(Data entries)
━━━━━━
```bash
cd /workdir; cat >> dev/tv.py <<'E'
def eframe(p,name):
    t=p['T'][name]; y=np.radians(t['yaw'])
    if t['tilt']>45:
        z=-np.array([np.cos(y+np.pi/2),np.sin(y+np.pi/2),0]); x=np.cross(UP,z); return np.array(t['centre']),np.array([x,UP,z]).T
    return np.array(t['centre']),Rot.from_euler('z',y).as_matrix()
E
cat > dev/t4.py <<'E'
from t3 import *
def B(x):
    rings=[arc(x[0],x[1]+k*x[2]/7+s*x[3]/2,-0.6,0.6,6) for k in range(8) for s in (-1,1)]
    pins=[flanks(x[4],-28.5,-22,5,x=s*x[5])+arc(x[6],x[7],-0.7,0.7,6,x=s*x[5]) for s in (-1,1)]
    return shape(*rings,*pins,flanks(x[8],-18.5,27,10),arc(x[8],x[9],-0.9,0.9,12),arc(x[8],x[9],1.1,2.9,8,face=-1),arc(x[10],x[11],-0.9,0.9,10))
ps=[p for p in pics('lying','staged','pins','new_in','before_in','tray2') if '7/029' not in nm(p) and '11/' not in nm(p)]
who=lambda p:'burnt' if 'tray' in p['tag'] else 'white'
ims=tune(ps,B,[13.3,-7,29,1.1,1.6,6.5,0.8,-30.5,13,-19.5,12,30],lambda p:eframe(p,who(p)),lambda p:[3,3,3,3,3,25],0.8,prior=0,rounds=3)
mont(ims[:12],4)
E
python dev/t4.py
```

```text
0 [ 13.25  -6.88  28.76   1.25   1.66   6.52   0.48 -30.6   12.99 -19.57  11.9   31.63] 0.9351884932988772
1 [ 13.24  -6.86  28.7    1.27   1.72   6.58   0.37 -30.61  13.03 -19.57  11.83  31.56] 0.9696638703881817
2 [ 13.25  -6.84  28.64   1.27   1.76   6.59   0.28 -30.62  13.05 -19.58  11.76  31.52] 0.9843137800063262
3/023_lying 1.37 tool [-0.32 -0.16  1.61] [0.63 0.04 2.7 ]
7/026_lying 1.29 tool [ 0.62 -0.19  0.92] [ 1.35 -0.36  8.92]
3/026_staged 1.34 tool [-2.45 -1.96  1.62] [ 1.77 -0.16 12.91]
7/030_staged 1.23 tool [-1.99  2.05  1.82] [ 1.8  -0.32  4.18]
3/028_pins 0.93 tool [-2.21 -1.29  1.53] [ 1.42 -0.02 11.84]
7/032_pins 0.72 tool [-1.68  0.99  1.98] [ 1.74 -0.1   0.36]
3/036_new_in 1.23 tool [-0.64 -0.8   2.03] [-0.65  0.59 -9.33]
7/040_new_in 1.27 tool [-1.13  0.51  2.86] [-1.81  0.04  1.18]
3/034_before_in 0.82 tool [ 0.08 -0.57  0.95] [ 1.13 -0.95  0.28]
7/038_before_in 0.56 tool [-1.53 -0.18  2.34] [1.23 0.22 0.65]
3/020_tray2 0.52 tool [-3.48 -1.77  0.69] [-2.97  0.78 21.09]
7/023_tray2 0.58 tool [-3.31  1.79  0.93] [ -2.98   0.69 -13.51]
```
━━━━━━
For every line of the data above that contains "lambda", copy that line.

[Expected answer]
who=lambda p:'burnt' if 'tray' in p['tag'] else 'white'
ims=tune(ps,B,[13.3,-7,29,1.1,1.6,6.5,0.8,-30.5,13,-19.5,12,30],lambda p:eframe(p,who(p)),lambda p:[3,3,3,3,3,25],0.8,prior=0,rounds=3)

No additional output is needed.